Alla petizione lanciata da vari gruppi, movimenti politici e associazioni per salvare gli alberi, tra cui la Famiglia Comasca, il circolo Legambiente “Vassallo”, Civitas e i Verdi, si è associato il Partito Democratico di Como. Oggi, alle 19, era previsto un presidio sul lungolago alla passeggiata Zambrotta per chiedere l’intervento del Comune a salvaguardia dei tigli. L’evento annullato causa maltempo si terrà in settembre.
In un comunicato stampa, Fratelli d’Italia chiede di portare la vicenda dei tigli in commissione consigliare. «Abbiamo deciso, con il Gruppo consiliare, di portare la problematica nel suo alveo naturale, e cioè la Commissione consiliare II, dove i consiglieri potranno audire gli assessori alla partita e, se nel caso, anche Regione Lombardia» scrive il coordinatore provinciale di Fratelli d’Italia Stefano Molinari.
«Fratelli d’Italia ribadisce l’importanza di portare a compimento l’opera, che è strategica per il nostro territorio – aggiunge Molinari – ma al contempo crediamo si debba trovare una soluzione che consenta di salvare i tigli, che hanno accompagnato le passeggiate a lago di intere generazioni di comaschi e turisti.
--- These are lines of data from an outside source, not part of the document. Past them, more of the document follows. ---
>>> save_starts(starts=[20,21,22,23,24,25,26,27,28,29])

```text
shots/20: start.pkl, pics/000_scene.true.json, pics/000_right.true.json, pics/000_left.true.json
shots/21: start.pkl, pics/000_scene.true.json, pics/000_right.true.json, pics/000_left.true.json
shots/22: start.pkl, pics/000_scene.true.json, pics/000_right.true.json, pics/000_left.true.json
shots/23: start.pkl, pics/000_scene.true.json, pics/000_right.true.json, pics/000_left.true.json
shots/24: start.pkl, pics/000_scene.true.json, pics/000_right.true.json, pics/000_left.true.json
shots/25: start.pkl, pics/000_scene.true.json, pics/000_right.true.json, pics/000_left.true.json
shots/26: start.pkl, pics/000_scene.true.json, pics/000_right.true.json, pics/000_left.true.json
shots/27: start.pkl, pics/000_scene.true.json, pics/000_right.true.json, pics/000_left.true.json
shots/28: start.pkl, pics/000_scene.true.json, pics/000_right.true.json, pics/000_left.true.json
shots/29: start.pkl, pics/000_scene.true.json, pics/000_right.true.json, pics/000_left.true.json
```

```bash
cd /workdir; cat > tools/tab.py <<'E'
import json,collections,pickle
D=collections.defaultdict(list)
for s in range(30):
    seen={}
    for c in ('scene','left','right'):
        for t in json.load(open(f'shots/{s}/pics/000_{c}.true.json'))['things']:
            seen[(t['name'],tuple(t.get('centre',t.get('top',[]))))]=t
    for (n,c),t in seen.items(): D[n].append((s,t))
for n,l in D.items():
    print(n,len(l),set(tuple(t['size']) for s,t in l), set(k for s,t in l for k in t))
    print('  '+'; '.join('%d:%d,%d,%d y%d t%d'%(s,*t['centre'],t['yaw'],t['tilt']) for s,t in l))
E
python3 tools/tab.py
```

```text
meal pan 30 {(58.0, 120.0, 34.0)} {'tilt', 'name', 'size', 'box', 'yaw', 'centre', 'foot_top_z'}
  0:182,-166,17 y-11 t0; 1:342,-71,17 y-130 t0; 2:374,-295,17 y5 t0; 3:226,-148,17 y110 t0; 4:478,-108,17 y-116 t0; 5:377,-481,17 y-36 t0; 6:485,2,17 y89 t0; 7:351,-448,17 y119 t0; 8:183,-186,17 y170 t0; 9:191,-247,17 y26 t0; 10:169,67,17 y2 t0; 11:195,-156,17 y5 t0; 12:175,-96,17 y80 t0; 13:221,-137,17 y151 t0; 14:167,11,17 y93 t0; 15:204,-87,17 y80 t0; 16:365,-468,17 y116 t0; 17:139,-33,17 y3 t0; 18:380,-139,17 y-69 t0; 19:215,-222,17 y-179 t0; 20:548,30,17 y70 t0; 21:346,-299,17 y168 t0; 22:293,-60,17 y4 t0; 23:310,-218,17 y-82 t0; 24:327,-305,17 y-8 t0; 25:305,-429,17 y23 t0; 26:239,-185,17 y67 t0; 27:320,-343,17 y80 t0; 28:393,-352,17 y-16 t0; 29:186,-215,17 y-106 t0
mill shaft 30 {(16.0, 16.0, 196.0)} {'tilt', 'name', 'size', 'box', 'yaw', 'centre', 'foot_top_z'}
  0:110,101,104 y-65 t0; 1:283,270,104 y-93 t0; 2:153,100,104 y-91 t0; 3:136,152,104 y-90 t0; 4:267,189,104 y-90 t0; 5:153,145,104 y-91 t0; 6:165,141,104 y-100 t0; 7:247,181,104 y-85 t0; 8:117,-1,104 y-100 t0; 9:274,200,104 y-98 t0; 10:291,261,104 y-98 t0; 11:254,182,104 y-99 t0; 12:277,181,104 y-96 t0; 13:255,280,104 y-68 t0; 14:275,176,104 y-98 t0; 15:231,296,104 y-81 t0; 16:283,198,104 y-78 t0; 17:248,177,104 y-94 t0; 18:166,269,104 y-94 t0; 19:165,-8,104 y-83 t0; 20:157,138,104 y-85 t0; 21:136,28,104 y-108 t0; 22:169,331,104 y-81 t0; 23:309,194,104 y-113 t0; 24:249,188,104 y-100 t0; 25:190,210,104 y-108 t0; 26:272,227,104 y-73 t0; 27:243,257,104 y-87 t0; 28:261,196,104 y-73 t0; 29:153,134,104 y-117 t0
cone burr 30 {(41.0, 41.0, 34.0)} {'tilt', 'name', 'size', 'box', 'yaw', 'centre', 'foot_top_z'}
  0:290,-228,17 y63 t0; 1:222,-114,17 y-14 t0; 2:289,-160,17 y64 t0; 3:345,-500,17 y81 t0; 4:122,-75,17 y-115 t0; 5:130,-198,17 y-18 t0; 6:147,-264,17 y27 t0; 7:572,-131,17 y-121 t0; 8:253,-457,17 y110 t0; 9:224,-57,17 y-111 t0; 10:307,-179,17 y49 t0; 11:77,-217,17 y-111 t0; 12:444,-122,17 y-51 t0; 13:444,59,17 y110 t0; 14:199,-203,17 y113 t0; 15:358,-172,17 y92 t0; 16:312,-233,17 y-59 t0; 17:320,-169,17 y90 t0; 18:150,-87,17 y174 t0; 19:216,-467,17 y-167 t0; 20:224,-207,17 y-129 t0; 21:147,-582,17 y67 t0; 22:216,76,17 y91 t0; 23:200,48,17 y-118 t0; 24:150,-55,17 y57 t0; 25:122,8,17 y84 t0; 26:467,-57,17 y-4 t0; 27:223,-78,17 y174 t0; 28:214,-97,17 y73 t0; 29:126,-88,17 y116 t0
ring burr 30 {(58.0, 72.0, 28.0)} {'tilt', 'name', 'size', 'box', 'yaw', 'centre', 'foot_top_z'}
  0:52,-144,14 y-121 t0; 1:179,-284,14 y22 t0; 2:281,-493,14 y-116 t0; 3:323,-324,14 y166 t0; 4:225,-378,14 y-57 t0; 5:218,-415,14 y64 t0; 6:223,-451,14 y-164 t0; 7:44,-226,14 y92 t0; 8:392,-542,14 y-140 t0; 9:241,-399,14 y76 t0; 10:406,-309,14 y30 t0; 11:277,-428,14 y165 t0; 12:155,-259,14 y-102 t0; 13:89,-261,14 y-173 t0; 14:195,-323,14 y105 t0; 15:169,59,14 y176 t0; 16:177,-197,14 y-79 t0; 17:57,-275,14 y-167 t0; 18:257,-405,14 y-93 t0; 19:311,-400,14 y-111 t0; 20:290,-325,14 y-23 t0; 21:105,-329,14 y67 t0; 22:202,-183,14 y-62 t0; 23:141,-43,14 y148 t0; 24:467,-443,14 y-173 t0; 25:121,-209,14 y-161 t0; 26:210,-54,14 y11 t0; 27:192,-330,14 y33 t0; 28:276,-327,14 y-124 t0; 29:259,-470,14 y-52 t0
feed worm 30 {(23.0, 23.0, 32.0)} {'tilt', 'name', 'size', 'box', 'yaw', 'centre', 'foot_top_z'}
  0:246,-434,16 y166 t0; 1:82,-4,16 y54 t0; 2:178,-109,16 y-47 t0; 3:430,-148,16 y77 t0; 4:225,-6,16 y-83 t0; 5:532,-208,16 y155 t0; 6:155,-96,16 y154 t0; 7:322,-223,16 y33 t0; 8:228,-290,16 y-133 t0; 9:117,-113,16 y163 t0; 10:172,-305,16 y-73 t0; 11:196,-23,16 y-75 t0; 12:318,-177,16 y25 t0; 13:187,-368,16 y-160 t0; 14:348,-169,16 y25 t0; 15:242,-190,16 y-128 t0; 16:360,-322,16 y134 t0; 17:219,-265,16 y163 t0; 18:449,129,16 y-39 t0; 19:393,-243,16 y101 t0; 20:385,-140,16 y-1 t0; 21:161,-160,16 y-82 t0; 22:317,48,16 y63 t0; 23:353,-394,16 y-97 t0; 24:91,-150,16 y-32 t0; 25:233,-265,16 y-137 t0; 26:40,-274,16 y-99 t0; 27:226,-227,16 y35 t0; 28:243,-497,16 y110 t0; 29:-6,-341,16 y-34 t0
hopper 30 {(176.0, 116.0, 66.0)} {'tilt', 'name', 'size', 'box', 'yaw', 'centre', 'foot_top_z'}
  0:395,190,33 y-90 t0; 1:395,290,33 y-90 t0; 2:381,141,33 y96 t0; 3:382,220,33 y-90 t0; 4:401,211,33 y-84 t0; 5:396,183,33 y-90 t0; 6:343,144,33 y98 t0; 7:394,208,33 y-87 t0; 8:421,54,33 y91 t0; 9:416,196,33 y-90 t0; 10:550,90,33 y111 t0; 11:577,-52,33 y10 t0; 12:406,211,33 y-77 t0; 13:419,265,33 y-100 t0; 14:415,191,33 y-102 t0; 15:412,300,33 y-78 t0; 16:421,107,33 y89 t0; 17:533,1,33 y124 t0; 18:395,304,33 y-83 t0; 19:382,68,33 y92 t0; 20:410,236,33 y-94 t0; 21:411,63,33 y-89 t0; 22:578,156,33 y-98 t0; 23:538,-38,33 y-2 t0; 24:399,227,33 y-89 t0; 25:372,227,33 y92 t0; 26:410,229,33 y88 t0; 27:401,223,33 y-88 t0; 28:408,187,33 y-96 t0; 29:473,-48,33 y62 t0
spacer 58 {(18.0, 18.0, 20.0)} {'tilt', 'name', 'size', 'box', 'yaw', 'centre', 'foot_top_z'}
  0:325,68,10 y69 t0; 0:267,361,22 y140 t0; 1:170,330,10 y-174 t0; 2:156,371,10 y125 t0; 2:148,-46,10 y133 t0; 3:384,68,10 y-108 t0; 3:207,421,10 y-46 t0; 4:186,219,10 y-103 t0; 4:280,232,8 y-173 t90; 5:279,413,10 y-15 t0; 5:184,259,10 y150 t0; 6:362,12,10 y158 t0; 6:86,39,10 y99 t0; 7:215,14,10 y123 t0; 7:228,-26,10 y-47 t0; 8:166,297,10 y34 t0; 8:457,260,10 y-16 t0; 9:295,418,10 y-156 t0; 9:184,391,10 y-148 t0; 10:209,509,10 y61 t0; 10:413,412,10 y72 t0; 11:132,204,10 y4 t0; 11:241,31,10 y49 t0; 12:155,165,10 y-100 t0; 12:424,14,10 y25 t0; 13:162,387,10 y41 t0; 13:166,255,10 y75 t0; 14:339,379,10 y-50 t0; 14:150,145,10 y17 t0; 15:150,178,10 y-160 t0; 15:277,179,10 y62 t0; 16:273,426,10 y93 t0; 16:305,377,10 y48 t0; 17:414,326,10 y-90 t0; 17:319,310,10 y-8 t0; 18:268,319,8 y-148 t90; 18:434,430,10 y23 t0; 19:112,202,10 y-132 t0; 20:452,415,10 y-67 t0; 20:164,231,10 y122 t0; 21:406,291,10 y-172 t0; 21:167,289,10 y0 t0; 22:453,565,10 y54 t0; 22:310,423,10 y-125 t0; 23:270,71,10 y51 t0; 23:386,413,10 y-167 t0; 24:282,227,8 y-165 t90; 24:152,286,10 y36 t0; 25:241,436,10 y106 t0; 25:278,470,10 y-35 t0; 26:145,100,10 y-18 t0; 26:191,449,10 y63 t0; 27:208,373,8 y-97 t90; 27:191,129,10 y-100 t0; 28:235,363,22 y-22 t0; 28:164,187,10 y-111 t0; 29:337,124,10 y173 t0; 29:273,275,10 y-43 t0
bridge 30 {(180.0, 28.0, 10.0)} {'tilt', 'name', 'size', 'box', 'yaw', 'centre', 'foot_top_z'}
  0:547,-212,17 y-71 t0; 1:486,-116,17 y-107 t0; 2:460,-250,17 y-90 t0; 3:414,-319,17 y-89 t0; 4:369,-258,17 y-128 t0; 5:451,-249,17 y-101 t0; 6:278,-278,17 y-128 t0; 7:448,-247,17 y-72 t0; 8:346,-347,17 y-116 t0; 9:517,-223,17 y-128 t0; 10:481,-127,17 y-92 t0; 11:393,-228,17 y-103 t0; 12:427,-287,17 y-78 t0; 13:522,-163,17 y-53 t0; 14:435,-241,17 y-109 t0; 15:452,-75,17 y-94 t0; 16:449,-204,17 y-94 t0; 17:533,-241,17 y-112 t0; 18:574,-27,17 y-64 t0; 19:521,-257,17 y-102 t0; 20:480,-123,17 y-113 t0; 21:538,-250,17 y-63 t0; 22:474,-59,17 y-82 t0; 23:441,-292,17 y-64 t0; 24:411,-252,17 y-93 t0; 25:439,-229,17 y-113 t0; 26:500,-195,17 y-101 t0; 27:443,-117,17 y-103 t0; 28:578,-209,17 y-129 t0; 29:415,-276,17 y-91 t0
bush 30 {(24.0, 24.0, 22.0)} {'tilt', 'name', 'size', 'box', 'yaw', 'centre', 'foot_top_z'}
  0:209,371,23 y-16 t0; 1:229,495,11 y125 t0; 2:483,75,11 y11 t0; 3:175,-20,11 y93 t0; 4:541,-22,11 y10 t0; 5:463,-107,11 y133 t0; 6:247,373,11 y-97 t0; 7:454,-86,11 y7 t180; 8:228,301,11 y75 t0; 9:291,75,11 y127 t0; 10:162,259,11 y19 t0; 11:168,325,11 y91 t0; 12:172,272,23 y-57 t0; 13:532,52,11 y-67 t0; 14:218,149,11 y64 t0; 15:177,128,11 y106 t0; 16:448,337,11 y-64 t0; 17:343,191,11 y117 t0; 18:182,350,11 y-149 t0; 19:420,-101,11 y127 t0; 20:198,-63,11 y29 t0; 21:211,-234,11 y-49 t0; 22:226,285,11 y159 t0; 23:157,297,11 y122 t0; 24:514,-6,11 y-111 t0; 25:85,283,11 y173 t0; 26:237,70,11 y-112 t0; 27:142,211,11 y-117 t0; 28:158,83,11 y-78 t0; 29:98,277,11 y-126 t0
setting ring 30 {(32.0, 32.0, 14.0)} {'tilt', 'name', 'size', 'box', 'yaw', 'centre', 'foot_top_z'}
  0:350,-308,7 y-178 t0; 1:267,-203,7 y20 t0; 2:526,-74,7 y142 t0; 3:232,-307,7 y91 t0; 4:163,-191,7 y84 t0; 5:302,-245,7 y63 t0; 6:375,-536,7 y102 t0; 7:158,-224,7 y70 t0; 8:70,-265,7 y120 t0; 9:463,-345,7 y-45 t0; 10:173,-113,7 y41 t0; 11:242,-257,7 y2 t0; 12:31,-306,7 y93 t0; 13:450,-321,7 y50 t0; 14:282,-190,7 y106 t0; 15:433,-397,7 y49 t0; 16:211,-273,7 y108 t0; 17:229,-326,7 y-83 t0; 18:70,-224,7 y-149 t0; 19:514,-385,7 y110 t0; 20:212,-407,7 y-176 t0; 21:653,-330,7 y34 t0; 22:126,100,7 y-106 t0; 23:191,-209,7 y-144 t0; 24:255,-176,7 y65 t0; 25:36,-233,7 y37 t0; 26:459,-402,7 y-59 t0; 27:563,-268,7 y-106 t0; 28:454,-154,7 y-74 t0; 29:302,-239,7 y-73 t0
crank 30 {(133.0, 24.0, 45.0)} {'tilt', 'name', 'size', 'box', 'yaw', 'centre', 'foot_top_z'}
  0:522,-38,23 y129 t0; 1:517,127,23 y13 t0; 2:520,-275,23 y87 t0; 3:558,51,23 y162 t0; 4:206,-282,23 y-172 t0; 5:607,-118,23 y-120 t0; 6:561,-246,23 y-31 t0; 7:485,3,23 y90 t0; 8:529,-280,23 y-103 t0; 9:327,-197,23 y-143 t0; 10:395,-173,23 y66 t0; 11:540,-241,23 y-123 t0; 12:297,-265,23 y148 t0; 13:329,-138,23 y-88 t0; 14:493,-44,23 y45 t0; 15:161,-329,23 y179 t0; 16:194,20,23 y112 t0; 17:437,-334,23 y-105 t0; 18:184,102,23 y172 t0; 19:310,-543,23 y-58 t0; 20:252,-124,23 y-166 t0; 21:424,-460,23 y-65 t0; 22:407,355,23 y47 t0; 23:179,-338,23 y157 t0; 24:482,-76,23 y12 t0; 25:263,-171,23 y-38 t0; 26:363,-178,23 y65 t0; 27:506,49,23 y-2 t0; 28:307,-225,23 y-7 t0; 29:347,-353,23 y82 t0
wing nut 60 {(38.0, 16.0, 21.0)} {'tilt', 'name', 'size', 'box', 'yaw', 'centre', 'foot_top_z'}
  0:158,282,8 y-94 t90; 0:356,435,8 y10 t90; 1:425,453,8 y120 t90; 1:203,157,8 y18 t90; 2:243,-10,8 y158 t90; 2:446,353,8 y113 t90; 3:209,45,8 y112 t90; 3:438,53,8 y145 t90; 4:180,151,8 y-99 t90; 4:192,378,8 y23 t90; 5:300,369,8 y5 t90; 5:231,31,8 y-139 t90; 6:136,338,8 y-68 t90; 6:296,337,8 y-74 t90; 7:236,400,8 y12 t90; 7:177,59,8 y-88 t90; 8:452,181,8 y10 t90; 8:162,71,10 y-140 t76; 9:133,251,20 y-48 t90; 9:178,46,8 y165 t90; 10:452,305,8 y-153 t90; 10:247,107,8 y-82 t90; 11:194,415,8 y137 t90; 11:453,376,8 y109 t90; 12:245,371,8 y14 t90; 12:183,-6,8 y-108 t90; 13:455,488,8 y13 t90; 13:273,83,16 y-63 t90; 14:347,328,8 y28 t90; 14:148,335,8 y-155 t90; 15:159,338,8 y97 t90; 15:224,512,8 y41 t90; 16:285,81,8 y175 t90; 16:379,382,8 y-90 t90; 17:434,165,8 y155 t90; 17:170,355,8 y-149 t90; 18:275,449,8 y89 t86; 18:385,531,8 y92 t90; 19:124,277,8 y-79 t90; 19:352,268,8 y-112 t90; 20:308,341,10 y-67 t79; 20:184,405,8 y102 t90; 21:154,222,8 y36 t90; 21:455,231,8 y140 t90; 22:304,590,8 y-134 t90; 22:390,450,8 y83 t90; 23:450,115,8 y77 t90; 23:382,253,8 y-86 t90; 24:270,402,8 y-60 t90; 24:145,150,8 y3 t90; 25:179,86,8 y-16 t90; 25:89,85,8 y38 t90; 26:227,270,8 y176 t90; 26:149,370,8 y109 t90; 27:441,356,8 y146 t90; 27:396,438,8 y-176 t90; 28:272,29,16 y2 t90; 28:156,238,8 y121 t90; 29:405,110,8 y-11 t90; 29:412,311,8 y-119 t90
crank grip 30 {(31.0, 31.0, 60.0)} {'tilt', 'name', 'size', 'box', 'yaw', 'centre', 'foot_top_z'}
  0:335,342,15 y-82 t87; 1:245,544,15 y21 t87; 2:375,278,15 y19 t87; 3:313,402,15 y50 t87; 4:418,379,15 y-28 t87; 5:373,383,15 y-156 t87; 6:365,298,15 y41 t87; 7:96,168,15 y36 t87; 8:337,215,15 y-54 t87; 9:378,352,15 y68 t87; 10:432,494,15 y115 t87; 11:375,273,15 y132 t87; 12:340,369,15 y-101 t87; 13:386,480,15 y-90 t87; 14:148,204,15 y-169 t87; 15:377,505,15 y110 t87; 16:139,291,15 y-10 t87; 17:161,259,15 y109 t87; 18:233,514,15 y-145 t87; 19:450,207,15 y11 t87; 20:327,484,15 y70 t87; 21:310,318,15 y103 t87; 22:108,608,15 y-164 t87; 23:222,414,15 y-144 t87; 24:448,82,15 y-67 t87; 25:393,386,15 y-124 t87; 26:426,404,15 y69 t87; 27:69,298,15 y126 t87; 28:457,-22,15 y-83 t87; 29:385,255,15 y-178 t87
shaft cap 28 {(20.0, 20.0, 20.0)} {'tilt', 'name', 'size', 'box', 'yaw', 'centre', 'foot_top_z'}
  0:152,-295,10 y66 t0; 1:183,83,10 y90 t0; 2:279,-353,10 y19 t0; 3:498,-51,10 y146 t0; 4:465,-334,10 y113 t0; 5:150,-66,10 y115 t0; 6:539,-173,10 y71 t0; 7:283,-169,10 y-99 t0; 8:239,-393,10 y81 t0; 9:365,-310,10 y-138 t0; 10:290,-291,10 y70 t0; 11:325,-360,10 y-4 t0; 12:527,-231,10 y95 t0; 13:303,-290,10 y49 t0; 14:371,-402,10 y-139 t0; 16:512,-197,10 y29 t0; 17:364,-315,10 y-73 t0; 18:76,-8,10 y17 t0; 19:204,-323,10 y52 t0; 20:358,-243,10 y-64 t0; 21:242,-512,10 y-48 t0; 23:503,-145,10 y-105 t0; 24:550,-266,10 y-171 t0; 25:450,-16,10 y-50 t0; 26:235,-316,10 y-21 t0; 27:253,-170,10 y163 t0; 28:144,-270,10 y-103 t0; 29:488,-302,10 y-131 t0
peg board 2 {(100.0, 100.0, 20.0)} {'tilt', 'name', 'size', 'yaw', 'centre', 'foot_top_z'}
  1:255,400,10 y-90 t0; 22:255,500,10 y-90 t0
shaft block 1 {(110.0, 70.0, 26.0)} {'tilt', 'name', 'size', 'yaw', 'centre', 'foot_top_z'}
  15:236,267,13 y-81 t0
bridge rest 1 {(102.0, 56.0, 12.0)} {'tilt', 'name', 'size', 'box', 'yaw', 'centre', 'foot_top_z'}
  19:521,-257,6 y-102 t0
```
Chiederemo perciò alle altre forze politiche, sensibili come noi al tema ambientale, di unirsi nella richiesta».
I membri del comitato locale di Conalpa, (Coordinamento nazionale per la salvaguardia di alberi e paesaggi) hanno lanciato una raccolta firme sulla piattaforma Change.org affinché Comune e Regione studino una modifica del progetto già approvato a favore della conservazione degli alberi. Sono state inoltre aperte pagine sui social ed è stato istituito un indirizzo e-mail salviamoitigli@gmail.com per aderire alla protesta.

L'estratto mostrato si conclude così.